传言世间有姑射神山,神女居于其上,肌肤若冰雪,绰约若处子。不食五谷,餐风饮露。天姿灵秀,意气高洁。
    “嗯?”
    这个立于青石之上,仙气袅袅的女子听到云落的称呼微微诧异。
    云落仔细一看,才发现此女乍一看虽与陆琦颇多神似,但实际面容却与陆琦完全不同。
    白衣似仙,皓齿明眸,迎风静立,她只站在那里,便似有一阵飘然的出尘仙气蔓延开来,荡漾在旁人的心间。
    让云落想起了邹荷,一样的风霜高洁,不染凡俗。
    “对不住,在下认错人了。”
    看清此女不是陆琦,云落连忙赔罪,然后扯动缰绳,准备离开。
    云落如此干脆的姿态令女子的眼底亮起一些惊讶,轻轻开口,“公子心中有惑。”
    云落顿了一下,“无惑。姑娘再见。”
    “若是无惑,何来这信马由缰,神思不属?”
    云落转过头,深深地看了一眼这位忽然出现,有些奇怪的白衣女子,忽然洒脱一笑,“若是有惑,姑娘还能为在下解惑不成?”
    “有何不可?”白衣女子仿佛看不到云落的防备,一脸平静。
    “哦?”云落勒住缰绳,拨转马头。
    “公子之惑,一惑于己,二惑于情。
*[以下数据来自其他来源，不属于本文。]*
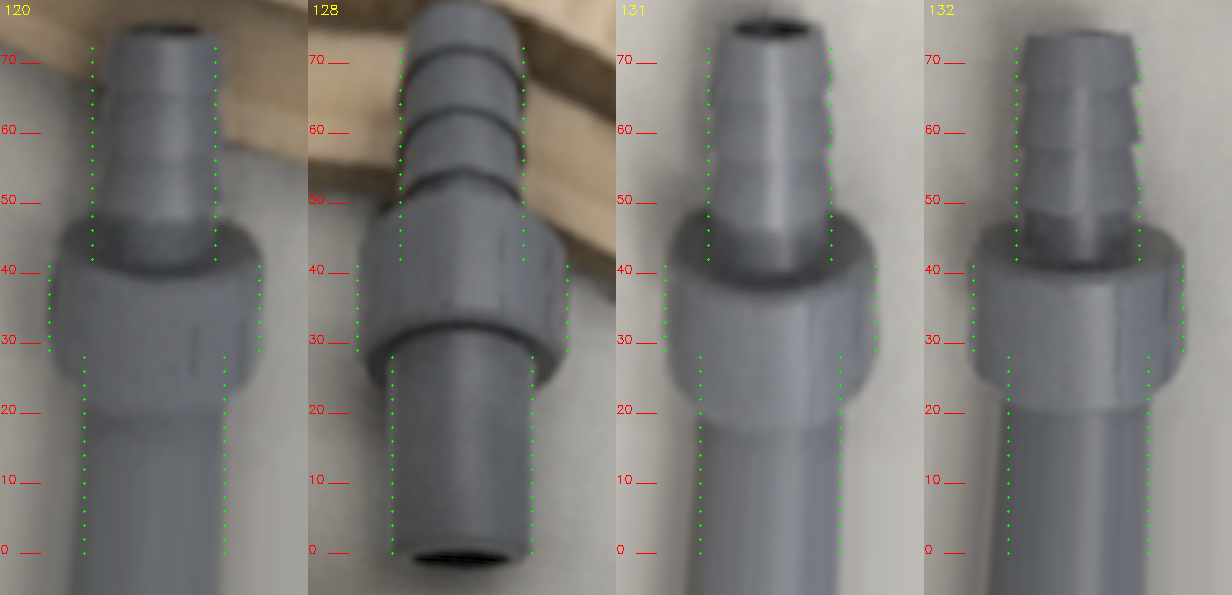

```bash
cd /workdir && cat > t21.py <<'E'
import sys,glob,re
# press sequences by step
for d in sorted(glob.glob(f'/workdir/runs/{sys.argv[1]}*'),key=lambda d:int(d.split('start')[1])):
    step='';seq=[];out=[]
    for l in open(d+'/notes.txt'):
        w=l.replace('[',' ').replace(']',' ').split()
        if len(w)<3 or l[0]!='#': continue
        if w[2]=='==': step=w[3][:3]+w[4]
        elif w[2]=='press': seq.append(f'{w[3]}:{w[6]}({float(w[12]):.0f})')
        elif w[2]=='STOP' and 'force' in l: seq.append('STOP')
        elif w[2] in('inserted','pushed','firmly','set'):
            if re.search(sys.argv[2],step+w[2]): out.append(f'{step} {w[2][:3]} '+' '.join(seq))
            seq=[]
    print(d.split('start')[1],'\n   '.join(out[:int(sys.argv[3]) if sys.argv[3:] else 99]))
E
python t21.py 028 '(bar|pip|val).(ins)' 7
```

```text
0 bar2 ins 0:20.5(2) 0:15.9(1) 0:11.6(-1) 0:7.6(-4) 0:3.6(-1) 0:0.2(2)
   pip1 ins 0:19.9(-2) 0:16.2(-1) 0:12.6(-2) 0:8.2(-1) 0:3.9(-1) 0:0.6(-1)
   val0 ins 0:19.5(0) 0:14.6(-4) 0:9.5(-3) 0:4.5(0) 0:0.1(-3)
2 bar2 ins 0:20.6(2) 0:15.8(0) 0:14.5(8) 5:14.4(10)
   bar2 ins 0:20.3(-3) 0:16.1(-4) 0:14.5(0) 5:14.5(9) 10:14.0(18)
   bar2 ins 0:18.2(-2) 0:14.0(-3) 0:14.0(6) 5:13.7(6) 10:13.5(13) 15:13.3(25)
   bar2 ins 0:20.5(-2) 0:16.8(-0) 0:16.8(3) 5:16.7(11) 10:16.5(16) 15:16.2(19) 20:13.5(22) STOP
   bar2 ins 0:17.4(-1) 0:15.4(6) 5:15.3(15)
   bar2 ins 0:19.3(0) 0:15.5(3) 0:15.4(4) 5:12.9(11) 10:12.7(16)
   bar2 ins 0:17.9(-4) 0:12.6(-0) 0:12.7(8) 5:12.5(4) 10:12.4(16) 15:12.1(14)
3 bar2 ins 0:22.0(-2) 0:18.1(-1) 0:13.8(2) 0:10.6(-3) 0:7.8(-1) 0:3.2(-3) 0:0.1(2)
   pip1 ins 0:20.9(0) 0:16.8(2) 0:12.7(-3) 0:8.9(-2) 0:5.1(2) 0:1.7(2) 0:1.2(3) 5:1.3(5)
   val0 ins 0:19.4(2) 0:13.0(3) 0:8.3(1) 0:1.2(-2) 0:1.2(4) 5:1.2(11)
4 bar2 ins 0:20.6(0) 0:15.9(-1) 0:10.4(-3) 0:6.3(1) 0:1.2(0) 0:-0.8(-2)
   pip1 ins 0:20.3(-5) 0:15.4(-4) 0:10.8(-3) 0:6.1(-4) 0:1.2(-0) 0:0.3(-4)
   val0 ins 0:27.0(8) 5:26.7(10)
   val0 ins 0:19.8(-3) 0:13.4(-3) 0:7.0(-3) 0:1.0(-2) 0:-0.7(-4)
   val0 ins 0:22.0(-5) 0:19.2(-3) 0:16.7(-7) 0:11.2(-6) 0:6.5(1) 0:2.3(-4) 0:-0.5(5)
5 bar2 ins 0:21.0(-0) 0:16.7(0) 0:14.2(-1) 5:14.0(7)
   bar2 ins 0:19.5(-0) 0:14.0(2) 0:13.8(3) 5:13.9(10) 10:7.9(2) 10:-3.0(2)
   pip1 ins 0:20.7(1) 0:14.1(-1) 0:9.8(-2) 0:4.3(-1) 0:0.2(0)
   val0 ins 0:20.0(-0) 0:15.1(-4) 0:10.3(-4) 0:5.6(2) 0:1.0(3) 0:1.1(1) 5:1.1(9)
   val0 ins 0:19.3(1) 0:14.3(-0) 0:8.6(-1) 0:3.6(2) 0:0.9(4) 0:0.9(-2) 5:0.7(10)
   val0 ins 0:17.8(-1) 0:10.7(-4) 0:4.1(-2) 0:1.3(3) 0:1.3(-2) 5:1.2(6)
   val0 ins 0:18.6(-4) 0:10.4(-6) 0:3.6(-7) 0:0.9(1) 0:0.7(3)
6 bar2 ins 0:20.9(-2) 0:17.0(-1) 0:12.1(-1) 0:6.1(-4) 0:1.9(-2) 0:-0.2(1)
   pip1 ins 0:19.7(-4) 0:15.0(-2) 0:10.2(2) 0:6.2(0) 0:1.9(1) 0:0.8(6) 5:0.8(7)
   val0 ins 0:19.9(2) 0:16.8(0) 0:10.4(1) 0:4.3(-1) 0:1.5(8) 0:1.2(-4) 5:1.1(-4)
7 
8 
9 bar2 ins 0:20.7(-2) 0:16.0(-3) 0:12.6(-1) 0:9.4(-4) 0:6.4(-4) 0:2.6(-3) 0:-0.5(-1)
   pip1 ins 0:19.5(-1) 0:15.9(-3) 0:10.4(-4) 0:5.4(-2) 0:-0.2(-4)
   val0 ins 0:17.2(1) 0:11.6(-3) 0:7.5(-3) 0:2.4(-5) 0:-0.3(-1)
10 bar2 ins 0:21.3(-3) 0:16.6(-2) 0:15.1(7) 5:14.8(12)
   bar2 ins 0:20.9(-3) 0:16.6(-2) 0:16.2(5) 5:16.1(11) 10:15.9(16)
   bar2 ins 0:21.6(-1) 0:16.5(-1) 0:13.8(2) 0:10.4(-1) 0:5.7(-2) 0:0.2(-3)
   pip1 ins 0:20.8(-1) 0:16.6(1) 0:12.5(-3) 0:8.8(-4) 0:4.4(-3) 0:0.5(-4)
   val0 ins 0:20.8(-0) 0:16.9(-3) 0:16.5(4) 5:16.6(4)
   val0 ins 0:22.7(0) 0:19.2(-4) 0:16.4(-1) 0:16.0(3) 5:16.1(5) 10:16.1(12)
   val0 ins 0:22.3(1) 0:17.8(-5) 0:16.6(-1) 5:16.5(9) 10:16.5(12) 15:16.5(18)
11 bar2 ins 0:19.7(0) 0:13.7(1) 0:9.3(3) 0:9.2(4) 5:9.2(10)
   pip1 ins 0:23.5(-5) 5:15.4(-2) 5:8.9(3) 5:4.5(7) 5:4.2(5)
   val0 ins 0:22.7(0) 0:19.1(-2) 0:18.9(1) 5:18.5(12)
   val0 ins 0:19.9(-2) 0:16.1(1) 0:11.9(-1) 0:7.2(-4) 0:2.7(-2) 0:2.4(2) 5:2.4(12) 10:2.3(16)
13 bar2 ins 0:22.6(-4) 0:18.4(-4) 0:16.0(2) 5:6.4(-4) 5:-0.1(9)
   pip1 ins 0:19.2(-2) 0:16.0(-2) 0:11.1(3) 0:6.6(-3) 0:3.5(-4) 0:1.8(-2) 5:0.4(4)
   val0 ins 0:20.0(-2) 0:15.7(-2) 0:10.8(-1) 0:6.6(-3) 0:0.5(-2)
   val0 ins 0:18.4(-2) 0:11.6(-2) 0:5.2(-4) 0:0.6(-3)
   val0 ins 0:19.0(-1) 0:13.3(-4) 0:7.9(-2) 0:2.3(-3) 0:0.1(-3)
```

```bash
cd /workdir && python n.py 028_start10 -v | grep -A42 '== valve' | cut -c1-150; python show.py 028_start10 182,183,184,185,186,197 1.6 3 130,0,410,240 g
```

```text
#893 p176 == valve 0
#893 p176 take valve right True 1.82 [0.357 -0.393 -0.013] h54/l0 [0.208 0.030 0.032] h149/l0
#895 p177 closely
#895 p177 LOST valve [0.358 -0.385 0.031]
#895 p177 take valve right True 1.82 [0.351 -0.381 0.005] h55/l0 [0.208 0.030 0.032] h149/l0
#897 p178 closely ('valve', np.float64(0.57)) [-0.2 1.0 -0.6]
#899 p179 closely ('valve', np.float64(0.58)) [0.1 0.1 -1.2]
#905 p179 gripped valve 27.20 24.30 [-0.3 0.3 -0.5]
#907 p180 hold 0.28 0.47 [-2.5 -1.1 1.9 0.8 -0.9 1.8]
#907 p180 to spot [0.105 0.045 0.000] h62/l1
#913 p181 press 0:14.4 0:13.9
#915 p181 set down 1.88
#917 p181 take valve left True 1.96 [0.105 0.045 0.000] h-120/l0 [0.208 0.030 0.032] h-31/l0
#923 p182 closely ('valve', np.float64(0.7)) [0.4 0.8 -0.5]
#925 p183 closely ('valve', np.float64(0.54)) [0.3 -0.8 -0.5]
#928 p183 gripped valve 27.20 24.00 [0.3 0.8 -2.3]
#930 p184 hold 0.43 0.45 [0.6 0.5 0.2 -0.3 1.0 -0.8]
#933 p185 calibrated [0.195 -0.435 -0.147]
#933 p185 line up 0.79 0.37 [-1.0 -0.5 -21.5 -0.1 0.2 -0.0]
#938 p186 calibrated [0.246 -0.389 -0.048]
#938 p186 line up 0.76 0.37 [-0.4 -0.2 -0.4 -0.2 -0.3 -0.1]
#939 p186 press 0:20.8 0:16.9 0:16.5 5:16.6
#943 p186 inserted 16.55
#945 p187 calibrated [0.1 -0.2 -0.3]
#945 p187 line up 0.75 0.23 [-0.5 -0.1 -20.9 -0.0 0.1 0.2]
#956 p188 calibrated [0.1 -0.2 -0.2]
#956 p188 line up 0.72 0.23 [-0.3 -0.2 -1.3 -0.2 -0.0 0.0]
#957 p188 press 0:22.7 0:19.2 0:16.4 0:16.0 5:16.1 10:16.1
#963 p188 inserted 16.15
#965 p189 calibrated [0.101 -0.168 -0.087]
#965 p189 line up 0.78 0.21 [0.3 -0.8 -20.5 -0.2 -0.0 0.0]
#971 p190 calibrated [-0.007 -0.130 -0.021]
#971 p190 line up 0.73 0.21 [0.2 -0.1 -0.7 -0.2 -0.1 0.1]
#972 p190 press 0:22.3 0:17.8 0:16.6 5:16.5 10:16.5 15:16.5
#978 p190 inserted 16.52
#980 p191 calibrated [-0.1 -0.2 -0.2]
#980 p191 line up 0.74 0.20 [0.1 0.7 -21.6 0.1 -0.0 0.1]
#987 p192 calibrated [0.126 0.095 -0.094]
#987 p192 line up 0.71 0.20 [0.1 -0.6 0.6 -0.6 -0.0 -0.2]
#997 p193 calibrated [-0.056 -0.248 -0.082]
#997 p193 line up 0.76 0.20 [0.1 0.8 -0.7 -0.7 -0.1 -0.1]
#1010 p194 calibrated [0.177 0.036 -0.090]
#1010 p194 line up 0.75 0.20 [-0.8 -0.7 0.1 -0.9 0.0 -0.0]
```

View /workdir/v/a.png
”白衣女子声音缥缈,仿佛真是天上仙人口含天宪。
    云落神色不变,“愿闻其详。”
    “真要我说?”
    “那算了。”
    “嗯。”
    云落双手抱拳,“敢问姑娘芳名?”
    “萍水相逢,有缘再见。”
    白衣女子轻轻一声口哨,从远处忽然出现一头白鹿,女子轻轻跃上鹿背,飘然远去。
    临别之际,一个名字带着笑意飘入云落的耳中。
    “君渺渺?雪花飘飘落人间,见君渺渺泪红颜?”
    云落坐在马背上,摩挲着下巴,细细思量。
    “当我是傻子不成?”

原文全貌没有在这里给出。